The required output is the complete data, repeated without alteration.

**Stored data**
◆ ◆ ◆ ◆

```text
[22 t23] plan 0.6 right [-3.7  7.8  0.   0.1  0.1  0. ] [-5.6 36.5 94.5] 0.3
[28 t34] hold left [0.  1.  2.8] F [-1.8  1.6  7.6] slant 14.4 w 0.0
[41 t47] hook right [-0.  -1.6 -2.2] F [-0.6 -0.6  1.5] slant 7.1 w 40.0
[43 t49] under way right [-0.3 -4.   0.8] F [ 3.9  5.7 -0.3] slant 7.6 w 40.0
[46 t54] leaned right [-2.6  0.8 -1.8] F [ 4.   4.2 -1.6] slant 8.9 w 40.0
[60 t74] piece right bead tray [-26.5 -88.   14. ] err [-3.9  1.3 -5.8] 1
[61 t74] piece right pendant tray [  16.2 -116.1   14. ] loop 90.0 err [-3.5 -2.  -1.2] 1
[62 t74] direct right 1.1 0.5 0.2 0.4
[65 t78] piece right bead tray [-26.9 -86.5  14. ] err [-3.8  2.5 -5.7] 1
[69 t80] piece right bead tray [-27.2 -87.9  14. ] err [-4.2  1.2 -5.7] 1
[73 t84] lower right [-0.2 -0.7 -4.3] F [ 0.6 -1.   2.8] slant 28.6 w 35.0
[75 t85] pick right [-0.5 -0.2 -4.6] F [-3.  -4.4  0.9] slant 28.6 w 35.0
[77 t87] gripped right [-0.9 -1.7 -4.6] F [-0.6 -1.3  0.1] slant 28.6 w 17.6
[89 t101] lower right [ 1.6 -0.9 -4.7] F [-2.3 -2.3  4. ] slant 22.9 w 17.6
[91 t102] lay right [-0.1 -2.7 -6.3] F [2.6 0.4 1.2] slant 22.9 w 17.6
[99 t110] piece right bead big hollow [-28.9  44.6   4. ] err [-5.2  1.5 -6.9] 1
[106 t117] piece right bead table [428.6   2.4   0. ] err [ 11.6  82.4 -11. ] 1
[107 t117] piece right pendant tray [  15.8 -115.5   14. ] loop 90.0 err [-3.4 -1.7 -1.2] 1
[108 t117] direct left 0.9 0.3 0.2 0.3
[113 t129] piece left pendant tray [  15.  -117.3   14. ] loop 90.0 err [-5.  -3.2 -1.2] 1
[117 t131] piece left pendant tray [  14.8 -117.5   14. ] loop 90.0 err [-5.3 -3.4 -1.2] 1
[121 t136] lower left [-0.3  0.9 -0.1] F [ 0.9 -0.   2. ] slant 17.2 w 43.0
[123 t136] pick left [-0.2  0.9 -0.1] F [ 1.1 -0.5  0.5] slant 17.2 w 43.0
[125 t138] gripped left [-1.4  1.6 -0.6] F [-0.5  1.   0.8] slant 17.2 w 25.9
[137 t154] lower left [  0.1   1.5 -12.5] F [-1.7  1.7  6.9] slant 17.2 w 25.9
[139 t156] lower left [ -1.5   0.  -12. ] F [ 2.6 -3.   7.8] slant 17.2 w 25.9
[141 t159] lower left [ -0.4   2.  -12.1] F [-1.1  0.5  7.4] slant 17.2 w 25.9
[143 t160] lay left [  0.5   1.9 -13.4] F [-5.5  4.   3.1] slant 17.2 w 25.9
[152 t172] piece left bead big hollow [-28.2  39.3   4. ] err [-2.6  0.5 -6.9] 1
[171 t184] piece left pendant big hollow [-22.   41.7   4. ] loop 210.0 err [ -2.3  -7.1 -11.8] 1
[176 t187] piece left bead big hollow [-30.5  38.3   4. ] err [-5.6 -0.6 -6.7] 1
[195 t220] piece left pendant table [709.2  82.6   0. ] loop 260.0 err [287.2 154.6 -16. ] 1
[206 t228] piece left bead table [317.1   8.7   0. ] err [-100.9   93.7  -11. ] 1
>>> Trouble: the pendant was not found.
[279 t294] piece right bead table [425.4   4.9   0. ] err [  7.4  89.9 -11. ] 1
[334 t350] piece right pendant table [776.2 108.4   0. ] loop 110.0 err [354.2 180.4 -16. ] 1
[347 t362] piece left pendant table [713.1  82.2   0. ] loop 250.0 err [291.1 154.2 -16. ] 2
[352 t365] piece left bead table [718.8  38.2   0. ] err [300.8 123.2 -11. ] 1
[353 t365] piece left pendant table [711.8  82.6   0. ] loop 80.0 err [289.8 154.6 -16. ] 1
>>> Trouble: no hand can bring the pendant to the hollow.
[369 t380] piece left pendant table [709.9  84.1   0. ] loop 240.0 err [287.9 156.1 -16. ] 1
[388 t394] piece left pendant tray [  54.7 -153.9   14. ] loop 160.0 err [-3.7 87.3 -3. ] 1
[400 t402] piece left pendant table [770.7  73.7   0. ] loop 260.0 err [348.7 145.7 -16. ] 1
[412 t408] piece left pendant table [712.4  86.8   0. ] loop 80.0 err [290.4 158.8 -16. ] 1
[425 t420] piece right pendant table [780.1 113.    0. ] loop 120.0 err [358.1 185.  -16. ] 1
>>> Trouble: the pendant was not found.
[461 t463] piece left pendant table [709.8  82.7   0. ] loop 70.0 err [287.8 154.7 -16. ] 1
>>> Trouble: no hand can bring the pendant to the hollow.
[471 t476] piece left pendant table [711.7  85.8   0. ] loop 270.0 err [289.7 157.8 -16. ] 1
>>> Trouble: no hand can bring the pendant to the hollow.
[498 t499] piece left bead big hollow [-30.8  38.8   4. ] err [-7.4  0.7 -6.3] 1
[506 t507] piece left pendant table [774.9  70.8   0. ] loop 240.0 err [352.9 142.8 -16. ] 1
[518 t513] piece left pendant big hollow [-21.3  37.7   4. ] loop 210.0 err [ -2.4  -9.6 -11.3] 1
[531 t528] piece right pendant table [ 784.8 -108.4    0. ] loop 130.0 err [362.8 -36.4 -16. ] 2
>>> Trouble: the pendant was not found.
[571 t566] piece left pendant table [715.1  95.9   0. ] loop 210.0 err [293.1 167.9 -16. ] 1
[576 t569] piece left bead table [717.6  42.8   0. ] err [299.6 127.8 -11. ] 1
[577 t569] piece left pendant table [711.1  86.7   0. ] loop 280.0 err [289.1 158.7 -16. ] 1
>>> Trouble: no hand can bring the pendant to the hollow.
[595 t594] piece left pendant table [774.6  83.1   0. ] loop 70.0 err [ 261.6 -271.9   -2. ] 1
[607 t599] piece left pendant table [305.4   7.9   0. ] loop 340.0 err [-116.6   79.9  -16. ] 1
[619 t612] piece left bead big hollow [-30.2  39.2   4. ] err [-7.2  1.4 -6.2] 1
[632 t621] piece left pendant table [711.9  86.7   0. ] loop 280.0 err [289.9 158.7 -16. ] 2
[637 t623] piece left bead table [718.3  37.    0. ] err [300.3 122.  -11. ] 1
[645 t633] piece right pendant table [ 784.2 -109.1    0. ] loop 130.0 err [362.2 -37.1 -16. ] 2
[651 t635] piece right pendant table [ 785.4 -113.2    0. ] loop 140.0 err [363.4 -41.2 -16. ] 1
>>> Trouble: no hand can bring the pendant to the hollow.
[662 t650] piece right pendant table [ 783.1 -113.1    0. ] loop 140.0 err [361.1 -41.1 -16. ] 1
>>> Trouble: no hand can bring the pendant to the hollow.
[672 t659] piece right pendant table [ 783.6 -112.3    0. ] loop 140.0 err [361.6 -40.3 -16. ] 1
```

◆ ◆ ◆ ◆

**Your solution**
```text
[22 t23] plan 0.6 right [-3.7  7.8  0.   0.1  0.1  0. ] [-5.6 36.5 94.5] 0.3
[28 t34] hold left [0.  1.  2.8] F [-1.8  1.6  7.6] slant 14.4 w 0.0
[41 t47] hook right [-0.  -1.6 -2.2] F [-0.6 -0.6  1.5] slant 7.1 w 40.0
[43 t49] under way right [-0.3 -4.   0.8] F [ 3.9  5.7 -0.3] slant 7.6 w 40.0
[46 t54] leaned right [-2.6  0.8 -1.8] F [ 4.   4.2 -1.6] slant 8.9 w 40.0
[60 t74] piece right bead tray [-26.5 -88.   14. ] err [-3.9  1.3 -5.8] 1
[61 t74] piece right pendant tray [  16.2 -116.1   14. ] loop 90.0 err [-3.5 -2.  -1.2] 1
[62 t74] direct right 1.1 0.5 0.2 0.4
[65 t78] piece right bead tray [-26.9 -86.5  14. ] err [-3.8  2.5 -5.7] 1
[69 t80] piece right bead tray [-27.2 -87.9  14. ] err [-4.2  1.2 -5.7] 1
[73 t84] lower right [-0.2 -0.7 -4.3] F [ 0.6 -1.   2.8] slant 28.6 w 35.0
[75 t85] pick right [-0.5 -0.2 -4.6] F [-3.  -4.4  0.9] slant 28.6 w 35.0
[77 t87] gripped right [-0.9 -1.7 -4.6] F [-0.6 -1.3  0.1] slant 28.6 w 17.6
[89 t101] lower right [ 1.6 -0.9 -4.7] F [-2.3 -2.3  4. ] slant 22.9 w 17.6
[91 t102] lay right [-0.1 -2.7 -6.3] F [2.6 0.4 1.2] slant 22.9 w 17.6
[99 t110] piece right bead big hollow [-28.9  44.6   4. ] err [-5.2  1.5 -6.9] 1
[106 t117] piece right bead table [428.6   2.4   0. ] err [ 11.6  82.4 -11. ] 1
[107 t117] piece right pendant tray [  15.8 -115.5   14. ] loop 90.0 err [-3.4 -1.7 -1.2] 1
[108 t117] direct left 0.9 0.3 0.2 0.3
[113 t129] piece left pendant tray [  15.  -117.3   14. ] loop 90.0 err [-5.  -3.2 -1.2] 1
[117 t131] piece left pendant tray [  14.8 -117.5   14. ] loop 90.0 err [-5.3 -3.4 -1.2] 1
[121 t136] lower left [-0.3  0.9 -0.1] F [ 0.9 -0.   2. ] slant 17.2 w 43.0
[123 t136] pick left [-0.2  0.9 -0.1] F [ 1.1 -0.5  0.5] slant 17.2 w 43.0
[125 t138] gripped left [-1.4  1.6 -0.6] F [-0.5  1.   0.8] slant 17.2 w 25.9
[137 t154] lower left [  0.1   1.5 -12.5] F [-1.7  1.7  6.9] slant 17.2 w 25.9
[139 t156] lower left [ -1.5   0.  -12. ] F [ 2.6 -3.   7.8] slant 17.2 w 25.9
[141 t159] lower left [ -0.4   2.  -12.1] F [-1.1  0.5  7.4] slant 17.2 w 25.9
[143 t160] lay left [  0.5   1.9 -13.4] F [-5.5  4.   3.1] slant 17.2 w 25.9
[152 t172] piece left bead big hollow [-28.2  39.3   4. ] err [-2.6  0.5 -6.9] 1
[171 t184] piece left pendant big hollow [-22.   41.7   4. ] loop 210.0 err [ -2.3  -7.1 -11.8] 1
[176 t187] piece left bead big hollow [-30.5  38.3   4. ] err [-5.6 -0.6 -6.7] 1
[195 t220] piece left pendant table [709.2  82.6   0. ] loop 260.0 err [287.2 154.6 -16. ] 1
[206 t228] piece left bead table [317.1   8.7   0. ] err [-100.9   93.7  -11. ] 1
>>> Trouble: the pendant was not found.
[279 t294] piece right bead table [425.4   4.9   0. ] err [  7.4  89.9 -11. ] 1
[334 t350] piece right pendant table [776.2 108.4   0. ] loop 110.0 err [354.2 180.4 -16. ] 1
[347 t362] piece left pendant table [713.1  82.2   0. ] loop 250.0 err [291.1 154.2 -16. ] 2
[352 t365] piece left bead table [718.8  38.2   0. ] err [300.8 123.2 -11. ] 1
[353 t365] piece left pendant table [711.8  82.6   0. ] loop 80.0 err [289.8 154.6 -16. ] 1
>>> Trouble: no hand can bring the pendant to the hollow.
[369 t380] piece left pendant table [709.9  84.1   0. ] loop 240.0 err [287.9 156.1 -16. ] 1
[388 t394] piece left pendant tray [  54.7 -153.9   14. ] loop 160.0 err [-3.7 87.3 -3. ] 1
[400 t402] piece left pendant table [770.7  73.7   0. ] loop 260.0 err [348.7 145.7 -16. ] 1
[412 t408] piece left pendant table [712.4  86.8   0. ] loop 80.0 err [290.4 158.8 -16. ] 1
[425 t420] piece right pendant table [780.1 113.    0. ] loop 120.0 err [358.1 185.  -16. ] 1
>>> Trouble: the pendant was not found.
[461 t463] piece left pendant table [709.8  82.7   0. ] loop 70.0 err [287.8 154.7 -16. ] 1
>>> Trouble: no hand can bring the pendant to the hollow.
[471 t476] piece left pendant table [711.7  85.8   0. ] loop 270.0 err [289.7 157.8 -16. ] 1
>>> Trouble: no hand can bring the pendant to the hollow.
[498 t499] piece left bead big hollow [-30.8  38.8   4. ] err [-7.4  0.7 -6.3] 1
[506 t507] piece left pendant table [774.9  70.8   0. ] loop 240.0 err [352.9 142.8 -16. ] 1
[518 t513] piece left pendant big hollow [-21.3  37.7   4. ] loop 210.0 err [ -2.4  -9.6 -11.3] 1
[531 t528] piece right pendant table [ 784.8 -108.4    0. ] loop 130.0 err [362.8 -36.4 -16. ] 2
>>> Trouble: the pendant was not found.
[571 t566] piece left pendant table [715.1  95.9   0. ] loop 210.0 err [293.1 167.9 -16. ] 1
[576 t569] piece left bead table [717.6  42.8   0. ] err [299.6 127.8 -11. ] 1
[577 t569] piece left pendant table [711.1  86.7   0. ] loop 280.0 err [289.1 158.7 -16. ] 1
>>> Trouble: no hand can bring the pendant to the hollow.
[595 t594] piece left pendant table [774.6  83.1   0. ] loop 70.0 err [ 261.6 -271.9   -2. ] 1
[607 t599] piece left pendant table [305.4   7.9   0. ] loop 340.0 err [-116.6   79.9  -16. ] 1
[619 t612] piece left bead big hollow [-30.2  39.2   4. ] err [-7.2  1.4 -6.2] 1
[632 t621] piece left pendant table [711.9  86.7   0. ] loop 280.0 err [289.9 158.7 -16. ] 2
[637 t623] piece left bead table [718.3  37.    0. ] err [300.3 122.  -11. ] 1
[645 t633] piece right pendant table [ 784.2 -109.1    0. ] loop 130.0 err [362.2 -37.1 -16. ] 2
[651 t635] piece right pendant table [ 785.4 -113.2    0. ] loop 140.0 err [363.4 -41.2 -16. ] 1
>>> Trouble: no hand can bring the pendant to the hollow.
[662 t650] piece right pendant table [ 783.1 -113.1    0. ] loop 140.0 err [361.1 -41.1 -16. ] 1
>>> Trouble: no hand can bring the pendant to the hollow.
[672 t659] piece right pendant table [ 783.6 -112.3    0. ] loop 140.0 err [361.6 -40.3 -16. ] 1
```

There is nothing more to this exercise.